Anders als in den USA, wo Richter am Supreme Court Anleitungen für Anwaltsschriftsätze verfassen und mehr als 160.000 Anwälte bisher Seminare wie „The Winning Brief“ besucht haben (www.lawprose.org), ist in Deutschland eine entsprechende Fortbildungskultur unbekannt. Das ist eigentlich nicht zu verstehen. Jeder Zivilanwalt weiß, und ein ehemaliger vorsitzender Richter vom OLG München bestätigt ausdrücklich, dass die Entscheidung des Richters „vor allem durch Schriftsätze“ beeinflusst wird. Und: „Als Zivilrichter überlegt man immer auch, wer denn hier der Böse ist … Deshalb gehört zum guten Schriftsatz außer der scharfzüngigen Argumentation auch die Einwirkung auf den Bauch.“ Im Ergebnis gilt: „Kopf verliert gegen den Bauch“ (Seitz, NJW 2000,118).

Der Schriftsatz muss also einerseits gut verständlich und juristisch überzeugend formuliert sein, andererseits aber auch die außerrechtliche, „moralische“ Rechtfertigung für den Klageanspruch mitliefern. Nur dann wirkt der „Bauch“ bei der Entscheidung durch den „Kopf“ mit.
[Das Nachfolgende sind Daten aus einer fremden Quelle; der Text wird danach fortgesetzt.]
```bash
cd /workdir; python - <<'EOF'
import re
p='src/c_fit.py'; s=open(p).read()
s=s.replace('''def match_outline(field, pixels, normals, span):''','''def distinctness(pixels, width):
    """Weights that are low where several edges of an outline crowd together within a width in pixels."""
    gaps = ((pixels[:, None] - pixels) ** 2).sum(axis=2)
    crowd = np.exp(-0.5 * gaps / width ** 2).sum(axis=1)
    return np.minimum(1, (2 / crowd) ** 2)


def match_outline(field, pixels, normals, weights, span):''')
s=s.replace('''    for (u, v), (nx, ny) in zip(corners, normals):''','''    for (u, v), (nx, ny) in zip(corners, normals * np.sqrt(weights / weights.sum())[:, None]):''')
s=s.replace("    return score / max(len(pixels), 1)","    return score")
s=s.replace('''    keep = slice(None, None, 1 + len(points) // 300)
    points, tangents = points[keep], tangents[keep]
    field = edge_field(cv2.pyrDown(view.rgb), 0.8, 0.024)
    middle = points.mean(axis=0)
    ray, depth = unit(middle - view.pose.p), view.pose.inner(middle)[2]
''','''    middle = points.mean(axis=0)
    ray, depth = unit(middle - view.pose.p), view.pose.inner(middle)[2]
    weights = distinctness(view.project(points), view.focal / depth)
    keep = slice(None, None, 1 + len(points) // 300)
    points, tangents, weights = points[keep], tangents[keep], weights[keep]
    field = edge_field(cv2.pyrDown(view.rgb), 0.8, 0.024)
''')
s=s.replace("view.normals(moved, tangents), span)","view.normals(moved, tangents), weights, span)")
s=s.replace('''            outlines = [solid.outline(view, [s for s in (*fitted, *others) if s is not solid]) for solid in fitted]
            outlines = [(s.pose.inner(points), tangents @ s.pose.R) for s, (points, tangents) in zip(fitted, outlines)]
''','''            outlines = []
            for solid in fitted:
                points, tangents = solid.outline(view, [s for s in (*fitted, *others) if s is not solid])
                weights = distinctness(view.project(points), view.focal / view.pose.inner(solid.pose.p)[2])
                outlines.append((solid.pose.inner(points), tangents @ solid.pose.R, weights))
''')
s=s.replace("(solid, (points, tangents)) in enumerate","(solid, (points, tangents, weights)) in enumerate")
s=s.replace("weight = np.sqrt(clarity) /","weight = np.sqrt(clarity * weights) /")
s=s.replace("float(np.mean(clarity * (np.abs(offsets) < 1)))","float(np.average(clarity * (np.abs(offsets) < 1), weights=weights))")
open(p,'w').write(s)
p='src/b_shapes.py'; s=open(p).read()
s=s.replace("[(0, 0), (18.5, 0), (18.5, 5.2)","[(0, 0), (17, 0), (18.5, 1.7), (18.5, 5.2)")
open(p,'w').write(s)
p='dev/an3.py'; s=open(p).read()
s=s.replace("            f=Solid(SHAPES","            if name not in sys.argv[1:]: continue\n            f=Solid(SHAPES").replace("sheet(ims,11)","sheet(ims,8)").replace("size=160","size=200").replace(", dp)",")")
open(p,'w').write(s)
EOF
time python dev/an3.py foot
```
Grundlage ist ein Text, der in gut überschaubaren Sätzen klare Aussagen trifft. Die Länge der Sätze ist nicht das Problem (vgl. oben Satz 1: Dieser Einschub behindert das Verständnis ausnahmsweise nicht), sondern allein ihr Aufbau. Wesentlich ist eine Satzstruktur, die die Satzaussage früh und eindeutig erkennbar vermittelt. Die Abfolge von Aussagen innerhalb eines Satzes oder über die Sätze hinweg muss so gestaltet sein, dass Lesende sofort erkennen können, in welcher Weise die Gedanken aneinander anknüpfen.

Die Struktur des Schriftsatzes insgesamt sollte sich an der schulmäßigen Subsumtion orientieren, die gerade jungen Anwälten noch gut präsent sein dürfte. Sie hat nicht nur die größere Überzeugungskraft der juristischen Argumentation für sich. Ihr Aufbau entspricht genau den kognitionspsychologischen Anforderungen an Verstehen und Erinnern von Inhalten. Die Abfolge von Obersatz, seiner Ausfüllung im Einzelnen und abschließender Feststellung fügt sich in das Wirkungsmuster der neuronalen Abläufe.

Zentral für den Erfolg des Schriftsatzes ist ein Aufbau, der gleich am Anfang einen großen Rahmen setzt, in den sich die detaillierenden Ausführungen Mosaikteil für Mosaikteil einfügen. Hier liegt die gleiche Gesetzmäßigkeit für die Gesamtheit zugrunde, wie sie soeben für die Abfolge der juristischen Teilprüfungen beschrieben wurde. Dieser große Rahmen zu Beginn setzt sich zusammen aus einem Konzentrat der Sachlage, der komprimierten Rechtsargumentation und schließlich der „Perspektive“. Sie ersetzt das Schimpfen im Schriftsatz, indem sie mit einer deutlich interessenorientierten, aber dennoch möglichst sachlichen Bewertung der jeweiligen Parteisituationen das Verständnis des Gerichts für das verfolgte Rechtsschutzziel weckt.

Letztlich sollte nicht vergessen werden, dass auch die formale Gestaltung (Schriftgröße, Zeilenabstand, Hervorhebungen etc.) wesentlichen Einfluss auf den Komfort der Rezeption des Textes hat. Und dieser Komfort ist der erste Schritt zum Erfolg.

3 Tipps für effektivere Schriftsätze:

Tipp 1: Sichern Sie die Transparenz über den Gedankengang des Schriftsatzes für den Leser – zu Beginn und durchgängig im Text (Gliederung, Überschriften).

Tipp 2: Formulieren Sie nicht gekünstelt – gehobene Umgangssprache und gut verständliche Sätze wirken am besten.

Tipp 3: Erleichtern Sie dem Leser Lektüre und Verständnis – verwenden Sie ein übersichtliches Layout (Text, Hervorhebungen) und zusätzliche Hilfen (z.B. Grafiken).